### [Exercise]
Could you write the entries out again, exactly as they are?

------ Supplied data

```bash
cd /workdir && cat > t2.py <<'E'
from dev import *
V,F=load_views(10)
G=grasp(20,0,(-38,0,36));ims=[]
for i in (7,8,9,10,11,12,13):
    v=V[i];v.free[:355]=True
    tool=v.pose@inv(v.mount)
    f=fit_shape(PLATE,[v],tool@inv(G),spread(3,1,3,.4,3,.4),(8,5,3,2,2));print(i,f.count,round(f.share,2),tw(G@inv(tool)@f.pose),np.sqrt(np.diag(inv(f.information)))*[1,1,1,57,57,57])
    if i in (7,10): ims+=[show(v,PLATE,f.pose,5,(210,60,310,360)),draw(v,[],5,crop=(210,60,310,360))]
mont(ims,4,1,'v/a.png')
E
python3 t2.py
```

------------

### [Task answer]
```bash
cd /workdir && cat > t2.py <<'E'
from dev import *
V,F=load_views(10)
G=grasp(20,0,(-38,0,36));ims=[]
for i in (7,8,9,10,11,12,13):
    v=V[i];v.free[:355]=True
    tool=v.pose@inv(v.mount)
    f=fit_shape(PLATE,[v],tool@inv(G),spread(3,1,3,.4,3,.4),(8,5,3,2,2));print(i,f.count,round(f.share,2),tw(G@inv(tool)@f.pose),np.sqrt(np.diag(inv(f.information)))*[1,1,1,57,57,57])
    if i in (7,10): ims+=[show(v,PLATE,f.pose,5,(210,60,310,360)),draw(v,[],5,crop=(210,60,310,360))]
mont(ims,4,1,'v/a.png')
E
python3 t2.py
```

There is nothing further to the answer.